Well, I made it. Grieving the loss of our family pet while decreasing a couple of medications.

I’m still standing, and doing it very well. I believe I will have the strength to look inside myself when things seem to go a little wonky. I’m smart enough to know that I’m not perfect and that my mental status can be precarious so I have to be vigilant. I have to eat right and exercise my body as well as my mind. I need to reach out to those who are on my team, and most of all, rest when I need to.
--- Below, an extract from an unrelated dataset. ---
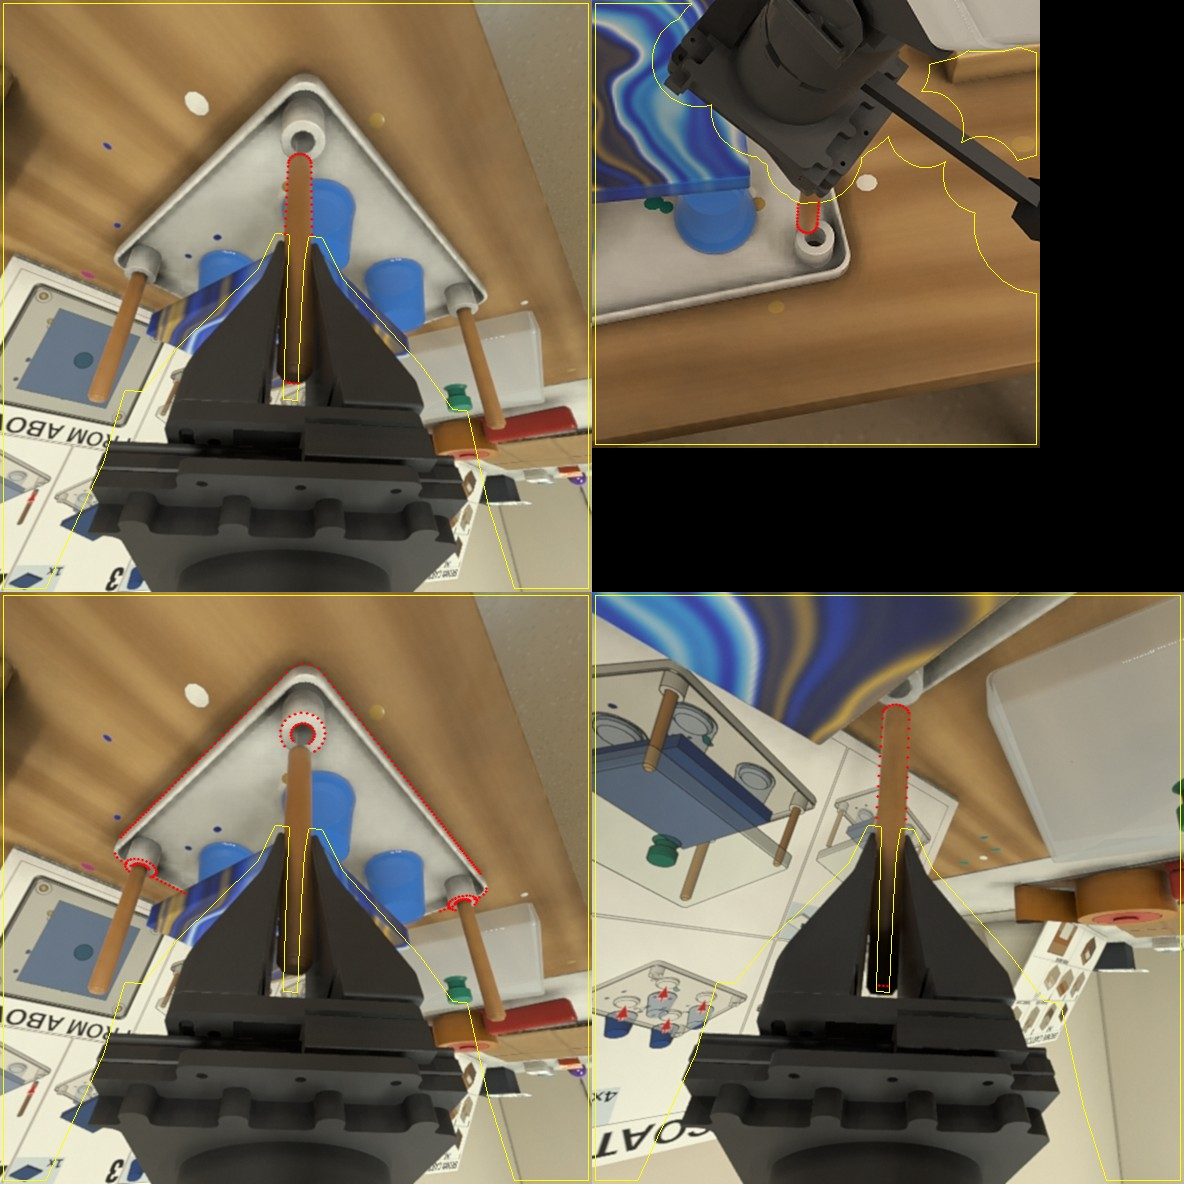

I would like to say I’ve been busy, but mostly I’ve been “adult coloring”. Yes, I find it almost as relaxing as knitting. I have found that I color with whatever pencil I pick out of the pile of leftover colored pencils my kids brought home from school at the end of each year. I have some fancy colored pencils, but the Crayolas work just as well for me. I’ve even made mistakes that would drive me crazy but this exercise has kept me focused on what really matters. If I start in a pattern and stray off, my first instinct is to berate myself. Just as in life…..does it really matter? Will it matter in the big picture?

Crap. I’ve lived my life coloring outside the lines and berating myself for doing so. Now I can see which parts have made me who I am today. Some past shenanigans are not worthy of revisiting because I have learned what I needed and then let I them go. Not that I’m perfect and negative thoughts don’t sneak up on me but I’m onto them. I can choose to let the negative thoughts take over my mind, or I can move along to another topic. It gets easier and easier to work on blocking negative thinking.

Through all this, some of the things I’ve found made me smile:

  • We’re finally working on reinforcing the deck. I’m going to get my sanctuary back. It’s been slow going because it has been h-o-t here.
  • Couldn’t find one of my cats and later found that I shut him in the pantry.
  • The pain I was feeling in my mouth was a fractured tooth. The dentist pulled it. While I’m not completely pain free, I can feel it diminishing so that I can smile…all snaggly toothed. Naw, just kidding. The tooth is a chomper and nobody can see it. Soon I will get an implant. The big thing is that the pain is going away.
  • color

I hope you find something to make you smile today.